This is something I’ve fallen prey to. If you decide to run a campaign for your group that you’ve previously run for another group…be very careful. Your expectations are going to run along with what the previous group did. I can guarantee you the new group will probably go in a direction you never thought possible. It’s usually best to avoid trying to recreate a previous campaign unless you’re prepared for this.”, Tom for our forums.

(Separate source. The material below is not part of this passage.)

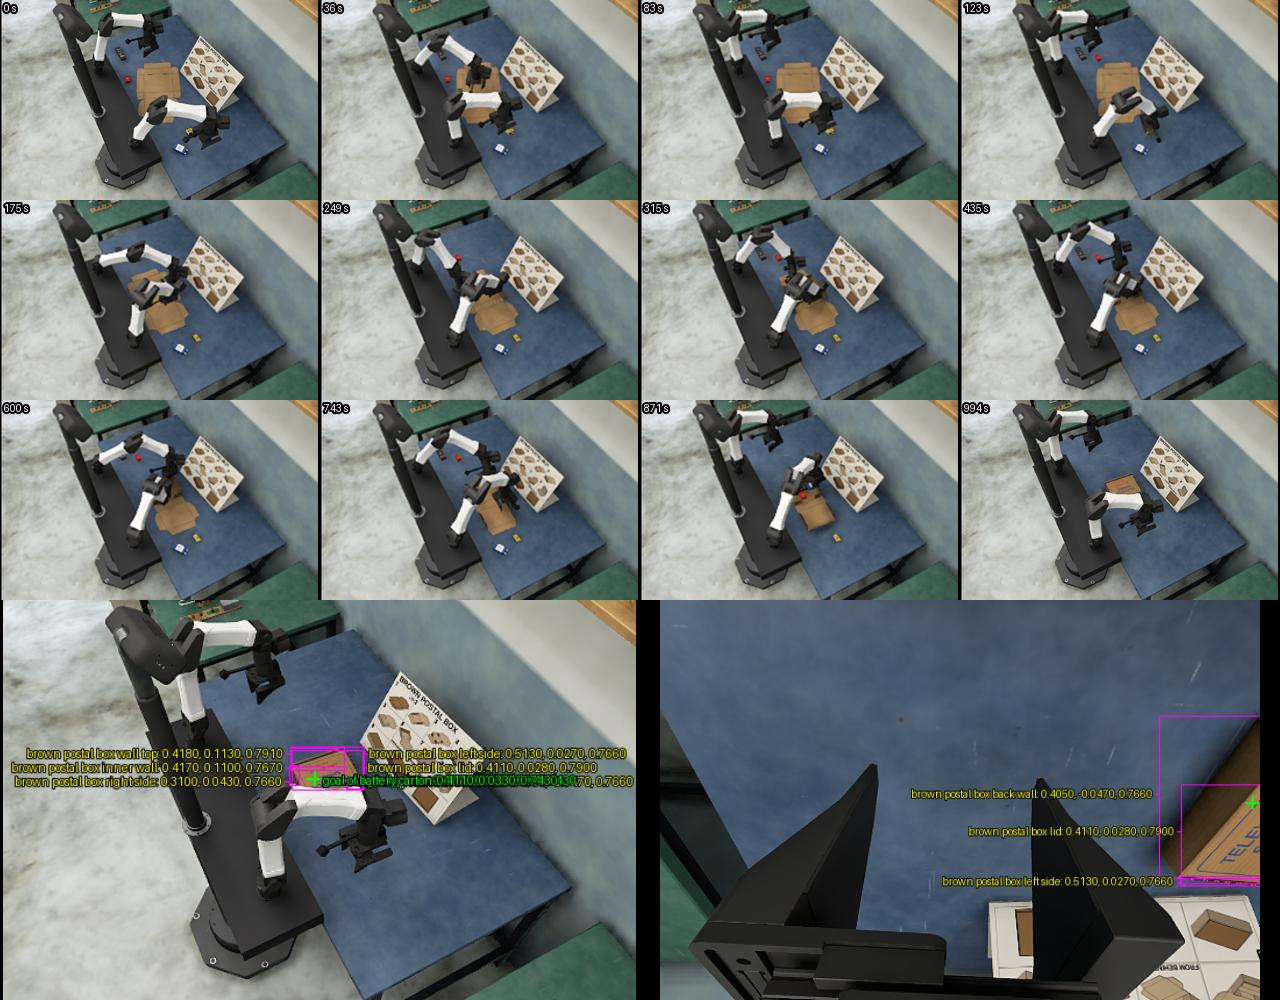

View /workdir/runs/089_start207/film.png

  • A single session/con game/one-shot of the same game v. an actual campaign re-use
    • One can be easier to work with when changes hit than the other
    • Is there more work/worry with the campaign re-use?
  • Re-use can lead to a desire (advertent or inadvertent) to push the players in a direction – dare I say railroad here?
  • Would it help to use the previous campaign as “background” events for the new campaign?
  • Now might be the time to use all those great ideas you had from the first campaign (during or after the campaign ended) that you never got to try out.

Announcements

Event registration for Gamehole Con is live. Nov 5-8th, 2020

Con of Champions, May 23-25, online. Proceeds go to support Tabletop Events

Random Encounter

Matt V comments on a few episodes.

This is pretty wordy so feel free to skip if you want.

Been meaning to write in but I’ve been struggling with trying to be productive and learn a couple new skills (because I’ll never have this much free time again), enjoy the family and kids a lot more (because I’ll never have this much free time again), and enjoy leisure time and relax, because you guessed it, I’ll never have this much free time again. It’s actually been very busy despite not working, and I’m putting a lot of stress on myself to not waste this opportunity, which I’m having varying levels of success with!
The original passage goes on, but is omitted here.